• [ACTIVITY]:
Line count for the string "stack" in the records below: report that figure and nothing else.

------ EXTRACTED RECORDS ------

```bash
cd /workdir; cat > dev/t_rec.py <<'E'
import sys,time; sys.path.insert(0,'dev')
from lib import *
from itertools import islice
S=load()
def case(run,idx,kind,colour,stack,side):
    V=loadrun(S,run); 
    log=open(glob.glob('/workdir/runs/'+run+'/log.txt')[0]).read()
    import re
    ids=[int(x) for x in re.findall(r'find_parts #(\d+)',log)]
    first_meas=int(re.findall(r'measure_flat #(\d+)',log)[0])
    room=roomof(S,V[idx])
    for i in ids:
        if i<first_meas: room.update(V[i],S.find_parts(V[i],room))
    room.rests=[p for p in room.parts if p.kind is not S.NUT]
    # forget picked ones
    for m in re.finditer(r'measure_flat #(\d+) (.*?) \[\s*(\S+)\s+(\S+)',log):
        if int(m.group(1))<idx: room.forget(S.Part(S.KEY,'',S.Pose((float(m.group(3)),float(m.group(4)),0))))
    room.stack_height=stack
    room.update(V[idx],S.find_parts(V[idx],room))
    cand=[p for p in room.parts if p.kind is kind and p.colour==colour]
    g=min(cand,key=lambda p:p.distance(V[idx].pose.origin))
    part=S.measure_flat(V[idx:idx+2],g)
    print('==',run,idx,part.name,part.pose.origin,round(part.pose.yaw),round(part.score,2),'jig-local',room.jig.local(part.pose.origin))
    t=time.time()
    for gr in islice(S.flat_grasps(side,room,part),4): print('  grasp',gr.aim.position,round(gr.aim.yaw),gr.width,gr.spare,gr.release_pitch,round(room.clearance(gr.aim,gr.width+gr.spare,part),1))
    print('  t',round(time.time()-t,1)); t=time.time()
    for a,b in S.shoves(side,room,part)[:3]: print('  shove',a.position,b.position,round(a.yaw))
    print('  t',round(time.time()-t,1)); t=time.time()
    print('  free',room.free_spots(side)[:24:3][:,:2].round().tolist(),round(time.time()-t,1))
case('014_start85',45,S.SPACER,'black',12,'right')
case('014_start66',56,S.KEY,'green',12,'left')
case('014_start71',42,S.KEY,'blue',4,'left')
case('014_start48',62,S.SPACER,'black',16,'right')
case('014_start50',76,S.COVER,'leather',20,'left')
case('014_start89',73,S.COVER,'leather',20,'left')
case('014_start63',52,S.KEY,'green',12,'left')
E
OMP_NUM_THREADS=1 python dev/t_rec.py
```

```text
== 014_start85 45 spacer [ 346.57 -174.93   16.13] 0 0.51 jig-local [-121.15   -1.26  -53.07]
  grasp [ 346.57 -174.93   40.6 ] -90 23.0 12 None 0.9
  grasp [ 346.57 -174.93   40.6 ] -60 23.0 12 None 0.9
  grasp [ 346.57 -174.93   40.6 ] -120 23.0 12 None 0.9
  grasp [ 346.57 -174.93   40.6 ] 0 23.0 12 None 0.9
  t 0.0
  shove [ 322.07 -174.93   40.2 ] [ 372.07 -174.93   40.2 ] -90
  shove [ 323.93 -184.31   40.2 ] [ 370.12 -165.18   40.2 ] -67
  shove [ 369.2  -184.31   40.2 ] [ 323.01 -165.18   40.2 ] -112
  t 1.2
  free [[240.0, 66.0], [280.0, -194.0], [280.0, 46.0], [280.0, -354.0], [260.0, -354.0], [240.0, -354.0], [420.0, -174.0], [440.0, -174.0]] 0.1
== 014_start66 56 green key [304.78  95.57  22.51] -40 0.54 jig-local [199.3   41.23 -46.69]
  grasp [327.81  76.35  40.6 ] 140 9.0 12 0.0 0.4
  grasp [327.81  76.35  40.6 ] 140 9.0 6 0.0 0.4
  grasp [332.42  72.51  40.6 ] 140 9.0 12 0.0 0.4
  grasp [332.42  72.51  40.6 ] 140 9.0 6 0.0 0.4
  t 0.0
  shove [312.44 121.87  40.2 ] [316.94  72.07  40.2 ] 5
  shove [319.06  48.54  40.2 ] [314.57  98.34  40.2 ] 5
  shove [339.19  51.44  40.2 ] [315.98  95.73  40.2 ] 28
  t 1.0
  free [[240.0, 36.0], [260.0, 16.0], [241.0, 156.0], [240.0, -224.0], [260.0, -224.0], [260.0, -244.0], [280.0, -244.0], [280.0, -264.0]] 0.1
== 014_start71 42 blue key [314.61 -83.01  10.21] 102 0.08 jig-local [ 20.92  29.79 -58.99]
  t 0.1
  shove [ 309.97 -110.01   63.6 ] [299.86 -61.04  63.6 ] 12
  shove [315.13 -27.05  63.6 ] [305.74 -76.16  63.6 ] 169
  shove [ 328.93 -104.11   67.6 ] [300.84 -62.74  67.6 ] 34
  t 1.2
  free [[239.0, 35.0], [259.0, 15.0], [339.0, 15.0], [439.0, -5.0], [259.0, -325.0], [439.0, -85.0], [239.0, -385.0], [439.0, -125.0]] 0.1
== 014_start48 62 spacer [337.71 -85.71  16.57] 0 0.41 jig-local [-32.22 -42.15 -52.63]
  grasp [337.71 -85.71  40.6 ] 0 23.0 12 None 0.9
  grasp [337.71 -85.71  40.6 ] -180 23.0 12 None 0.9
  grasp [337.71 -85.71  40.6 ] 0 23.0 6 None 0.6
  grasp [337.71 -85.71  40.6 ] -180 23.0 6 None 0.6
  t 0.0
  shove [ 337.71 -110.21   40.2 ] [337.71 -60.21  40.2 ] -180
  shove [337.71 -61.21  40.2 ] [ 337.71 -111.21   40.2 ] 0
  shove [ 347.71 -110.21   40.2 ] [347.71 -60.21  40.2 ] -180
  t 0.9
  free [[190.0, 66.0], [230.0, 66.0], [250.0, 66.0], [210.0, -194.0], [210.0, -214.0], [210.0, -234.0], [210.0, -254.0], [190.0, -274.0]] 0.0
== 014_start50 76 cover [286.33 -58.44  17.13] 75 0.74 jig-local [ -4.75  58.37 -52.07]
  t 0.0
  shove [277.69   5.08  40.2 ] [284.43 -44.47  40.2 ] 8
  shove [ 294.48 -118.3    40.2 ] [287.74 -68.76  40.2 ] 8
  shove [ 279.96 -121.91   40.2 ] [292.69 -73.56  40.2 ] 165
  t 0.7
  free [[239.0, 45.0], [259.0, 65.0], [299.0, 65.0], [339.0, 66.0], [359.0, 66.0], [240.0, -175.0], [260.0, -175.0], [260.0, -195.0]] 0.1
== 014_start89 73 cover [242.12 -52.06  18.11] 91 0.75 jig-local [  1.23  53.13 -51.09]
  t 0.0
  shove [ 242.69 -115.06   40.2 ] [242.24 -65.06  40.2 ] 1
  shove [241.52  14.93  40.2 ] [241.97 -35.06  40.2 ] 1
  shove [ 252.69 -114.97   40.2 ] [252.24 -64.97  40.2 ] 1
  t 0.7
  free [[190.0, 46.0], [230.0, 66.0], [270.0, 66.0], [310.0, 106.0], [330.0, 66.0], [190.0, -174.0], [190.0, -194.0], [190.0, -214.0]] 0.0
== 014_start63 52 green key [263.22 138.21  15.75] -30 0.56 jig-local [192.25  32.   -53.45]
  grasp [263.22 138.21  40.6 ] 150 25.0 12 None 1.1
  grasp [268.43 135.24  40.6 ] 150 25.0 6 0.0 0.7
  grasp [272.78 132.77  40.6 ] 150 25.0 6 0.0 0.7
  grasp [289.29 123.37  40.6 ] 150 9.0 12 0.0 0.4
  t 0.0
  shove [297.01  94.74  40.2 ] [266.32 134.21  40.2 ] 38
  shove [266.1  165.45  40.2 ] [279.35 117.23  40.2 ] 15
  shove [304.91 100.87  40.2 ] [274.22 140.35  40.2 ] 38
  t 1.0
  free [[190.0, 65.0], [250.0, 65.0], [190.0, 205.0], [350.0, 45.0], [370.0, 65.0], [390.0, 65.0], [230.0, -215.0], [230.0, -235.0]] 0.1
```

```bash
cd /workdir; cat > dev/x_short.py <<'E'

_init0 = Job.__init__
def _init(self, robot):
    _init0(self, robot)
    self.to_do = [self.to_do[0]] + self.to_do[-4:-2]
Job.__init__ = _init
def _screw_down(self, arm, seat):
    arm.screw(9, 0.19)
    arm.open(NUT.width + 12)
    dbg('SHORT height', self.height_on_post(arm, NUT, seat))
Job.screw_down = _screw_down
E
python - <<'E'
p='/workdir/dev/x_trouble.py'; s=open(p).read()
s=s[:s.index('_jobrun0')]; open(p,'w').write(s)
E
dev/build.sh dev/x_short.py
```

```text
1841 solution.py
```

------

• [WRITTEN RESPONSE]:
2